Q: So, what brought you to this film?

Bella Thorne (BT): I like this film, because, well, first of all, it’s with Steve Carell. Jennifer Garner. I wanted to be part of this film, because I like the script. I like what it stands for.

Q: What was your most fun scene to shoot?

BT: The most fun scene to shoot was probably when we were in the car with Steve and everybody’s making those loud noises.

Q: That’s what everyone tell us about Steve.

BT: Oh, really?

Q: Yeah.

BT: It was cool, because Steve’s obviously funny but he knows that, but, in this scene, it was just so weird and so funny. Um, but it was so weird that I’m sitting in a car with Steve Carell and he’s just being ridiculous.

And it’s so funny. I’m the one that’s supposed to be really not [be]laughing and Dylan starts laughing.

He starts like kind of cracking up. Then Ed. And then comes me laughing because they’re right next to me, and I just can’t help but laugh now. And I was like guys, stop, stop, you’re making me laugh. And it was so funny. It was actually really fun to shoot.

Q: Being the mean girl is kind of a departure for you. So, I mean what were you, what were you channeling? Some of your own experiences or I mean how, how did you find Celia?

BT: Well, are you guys all moms? You can’t think of Celia as a mean character, ’cause she’s not. You have to think of Celia as a perfectionist. Now, you guys are all moms, so let’s say I’ve completely organized these phones all in a very great order, okay, very straight, and somebody comes in and knocks this water over all your guys’ phones. Are you guys gonna be mad?

Q: No, I would.

BT: Probably. Probably mad. And so, Celia’s a perfectionist, and when things don’t go her way, she wants to make them perfect, and when someone keeps messing that up, she ends up getting angry. That’s understandable.

Q: One of my Twitter followers wants to know which three words you would use to describe your character.

BT: Funny, interesting and not so forgiving.

Q: All right, I have a question. You have a ton of fans out there that have been tweeting me a lot of questions for you. So they wanted to know, um, what the hardest part of filming this movie was for you.

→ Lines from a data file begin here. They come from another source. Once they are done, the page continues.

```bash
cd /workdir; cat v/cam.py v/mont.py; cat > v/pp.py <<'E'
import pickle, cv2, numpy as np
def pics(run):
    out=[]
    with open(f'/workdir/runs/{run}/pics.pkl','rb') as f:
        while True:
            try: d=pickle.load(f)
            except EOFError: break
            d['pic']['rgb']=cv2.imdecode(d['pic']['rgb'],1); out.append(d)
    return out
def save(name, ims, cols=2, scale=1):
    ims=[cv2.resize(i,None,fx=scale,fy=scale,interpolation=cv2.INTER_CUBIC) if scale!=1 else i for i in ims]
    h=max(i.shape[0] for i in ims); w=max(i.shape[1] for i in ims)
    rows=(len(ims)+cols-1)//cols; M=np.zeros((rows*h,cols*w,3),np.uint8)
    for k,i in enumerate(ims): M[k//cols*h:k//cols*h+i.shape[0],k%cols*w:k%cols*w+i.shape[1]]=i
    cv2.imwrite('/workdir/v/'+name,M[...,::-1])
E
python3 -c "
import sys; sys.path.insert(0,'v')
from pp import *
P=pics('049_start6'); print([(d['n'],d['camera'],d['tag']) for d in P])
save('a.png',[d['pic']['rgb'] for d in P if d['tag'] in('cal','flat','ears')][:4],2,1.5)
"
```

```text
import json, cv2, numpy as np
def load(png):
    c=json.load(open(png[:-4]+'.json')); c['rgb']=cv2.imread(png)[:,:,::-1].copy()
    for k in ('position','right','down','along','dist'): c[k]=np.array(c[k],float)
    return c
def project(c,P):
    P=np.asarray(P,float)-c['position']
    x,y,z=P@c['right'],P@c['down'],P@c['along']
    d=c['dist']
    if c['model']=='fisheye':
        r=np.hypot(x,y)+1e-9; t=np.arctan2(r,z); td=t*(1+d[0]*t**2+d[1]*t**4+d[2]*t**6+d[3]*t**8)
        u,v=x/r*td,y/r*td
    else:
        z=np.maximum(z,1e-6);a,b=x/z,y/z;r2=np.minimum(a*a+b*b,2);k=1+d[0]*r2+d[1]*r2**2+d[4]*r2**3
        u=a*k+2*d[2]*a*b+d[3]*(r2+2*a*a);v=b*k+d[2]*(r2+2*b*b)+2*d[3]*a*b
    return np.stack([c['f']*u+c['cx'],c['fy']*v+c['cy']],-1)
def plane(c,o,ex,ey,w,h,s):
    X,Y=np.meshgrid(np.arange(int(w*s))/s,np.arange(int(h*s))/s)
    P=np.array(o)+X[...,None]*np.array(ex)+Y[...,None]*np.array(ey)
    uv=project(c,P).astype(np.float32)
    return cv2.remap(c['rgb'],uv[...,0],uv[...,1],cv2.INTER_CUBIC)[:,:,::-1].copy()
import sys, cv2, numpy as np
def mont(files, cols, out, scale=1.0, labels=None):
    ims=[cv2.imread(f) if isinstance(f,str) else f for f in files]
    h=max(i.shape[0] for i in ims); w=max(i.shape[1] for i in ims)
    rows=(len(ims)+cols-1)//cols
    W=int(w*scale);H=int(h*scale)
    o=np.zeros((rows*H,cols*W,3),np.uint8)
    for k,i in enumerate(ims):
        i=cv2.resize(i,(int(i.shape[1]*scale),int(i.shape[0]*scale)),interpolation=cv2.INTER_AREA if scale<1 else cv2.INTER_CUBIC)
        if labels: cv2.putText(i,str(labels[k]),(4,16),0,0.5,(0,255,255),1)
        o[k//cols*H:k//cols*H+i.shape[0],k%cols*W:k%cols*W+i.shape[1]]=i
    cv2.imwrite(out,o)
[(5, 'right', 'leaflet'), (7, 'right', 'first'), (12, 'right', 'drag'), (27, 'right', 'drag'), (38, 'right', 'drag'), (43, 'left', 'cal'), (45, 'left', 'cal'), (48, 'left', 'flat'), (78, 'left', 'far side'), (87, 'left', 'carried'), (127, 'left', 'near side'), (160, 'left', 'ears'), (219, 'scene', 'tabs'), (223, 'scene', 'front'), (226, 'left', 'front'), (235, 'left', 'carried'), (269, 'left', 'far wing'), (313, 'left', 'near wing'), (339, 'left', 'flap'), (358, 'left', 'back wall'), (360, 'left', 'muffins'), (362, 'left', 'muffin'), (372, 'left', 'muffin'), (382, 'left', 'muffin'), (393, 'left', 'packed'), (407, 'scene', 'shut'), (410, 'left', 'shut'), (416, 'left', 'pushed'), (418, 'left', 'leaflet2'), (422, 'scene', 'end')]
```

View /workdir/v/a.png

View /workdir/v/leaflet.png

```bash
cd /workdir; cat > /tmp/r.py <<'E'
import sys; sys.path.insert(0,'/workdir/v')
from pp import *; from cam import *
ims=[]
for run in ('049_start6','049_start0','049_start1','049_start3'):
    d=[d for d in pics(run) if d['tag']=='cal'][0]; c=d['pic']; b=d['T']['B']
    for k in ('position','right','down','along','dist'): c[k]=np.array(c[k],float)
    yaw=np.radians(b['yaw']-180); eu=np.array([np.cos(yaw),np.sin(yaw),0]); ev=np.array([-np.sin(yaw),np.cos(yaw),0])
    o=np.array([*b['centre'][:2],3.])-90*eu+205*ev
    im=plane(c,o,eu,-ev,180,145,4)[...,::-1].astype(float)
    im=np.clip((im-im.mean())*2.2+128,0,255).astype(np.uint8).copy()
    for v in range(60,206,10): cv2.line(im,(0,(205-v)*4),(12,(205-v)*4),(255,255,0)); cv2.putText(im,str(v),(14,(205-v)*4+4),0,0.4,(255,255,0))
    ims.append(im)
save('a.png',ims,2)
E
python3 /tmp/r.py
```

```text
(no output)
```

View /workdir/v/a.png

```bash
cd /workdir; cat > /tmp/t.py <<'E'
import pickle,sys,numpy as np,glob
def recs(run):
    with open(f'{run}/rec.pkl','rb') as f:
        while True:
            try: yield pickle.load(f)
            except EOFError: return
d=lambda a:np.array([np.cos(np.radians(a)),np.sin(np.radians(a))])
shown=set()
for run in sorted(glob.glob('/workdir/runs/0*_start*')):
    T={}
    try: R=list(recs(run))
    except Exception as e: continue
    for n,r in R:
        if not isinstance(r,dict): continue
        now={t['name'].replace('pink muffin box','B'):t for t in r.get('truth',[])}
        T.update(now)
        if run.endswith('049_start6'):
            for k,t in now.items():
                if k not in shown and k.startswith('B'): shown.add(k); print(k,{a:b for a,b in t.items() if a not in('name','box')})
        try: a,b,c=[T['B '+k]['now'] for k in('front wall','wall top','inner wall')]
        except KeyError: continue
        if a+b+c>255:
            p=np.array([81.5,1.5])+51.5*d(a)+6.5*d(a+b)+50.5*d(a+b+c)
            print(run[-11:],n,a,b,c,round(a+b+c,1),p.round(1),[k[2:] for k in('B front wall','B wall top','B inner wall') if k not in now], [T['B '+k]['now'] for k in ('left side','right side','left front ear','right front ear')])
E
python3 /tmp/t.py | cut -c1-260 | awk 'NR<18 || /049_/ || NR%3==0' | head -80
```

BT: The hardest part about filming this movie is probably the really long hours. I don’t think people realize how much work actually goes in, not just from the cast, because, of course, the cast works hard, but the crew members. You’re there, your scene could be 15 seconds and you look at that scene and you don’t think anything of it. That scene took 16 hours to shoot. And maybe a couple days, 16 hours a day. That’s crazy. It’s crazy to work that many hours and it’s crazy to always be on that many hours.

So, I think the job is a lot harder than people wanna admit. You know, everybody’s like we’re doing the skies. We’re doing this take again. Okay. And you’re doing the same thing over and over. And especially with comedy, it’s worse, because comedy falls flat if you do it more than four times. Then you’re beating a dead cow and it’s not funny anymore. And then you get frustrated, ’cause you’re not funny. So, that’s the hardest part about filming a comedy.

Q: How familiar were you with the book?

BT: When the book was really, really famous I was young and I was really uncomfortable having dyslexia at that point. So, I didn’t read it, because I didn’t want to read. Now I’ve read it, and, you know, I’ve read the script, obviously. I’m familiar with the story.

Q: What drew you to the project?

BT: Um, I mean working with Steve and Jennifer is pretty cool, [and]I like the message of the film at the end.

Q: What was the hardest scene for you to film?

BT: Okay. This scene is the dinner scene when Steve gets lit on fire. It’s so hard to film a scene with stunts. It’s very hard when you’re doing stunts and tricks. And, you know, everybody’s great and has awesome energy, but I was called in at 4:30 am, and my coverage ended up being last. Because you have to get Ed and some of the kids that are younger than me in the film out earlier than me, they can keep me. So, my coverage was last, and it was 11:30 and I was tired. I was tired, and I’d been doing this scene all day long. There’s a word in the movie and it’s the name of the place that they go do dinner. That weird, weird name. Why couldn’t I have just said Benihana’s? Okay? I would’ve been happier with Beni freakin’ hana’s.

And I had to say this name, and when you’re dyslexic, you’re usually really good at memorizing, so I’ll read something once and I have it completely memorized. But that word when I first read it, I didn’t say it correctly, and so I was on set and somebody said, no, it’s actually like this. So, I had already memorized it wrong. They kept trying to get me to do it right. I did maybe 25 takes of that same exact line over and over and every time I got it wrong. Finally, the time that I got it right, Dylan is so overworked, ’cause he’s the other actor in the scene, so it’s just as bad as it is for him, and he looks at me and he starts bursting out laughter [and]ruins the whole take. And I was Dylan, I might punch you in the face right now. And he just could not help it. So, every time I got it right, he was chuckling, because it just been such a long day.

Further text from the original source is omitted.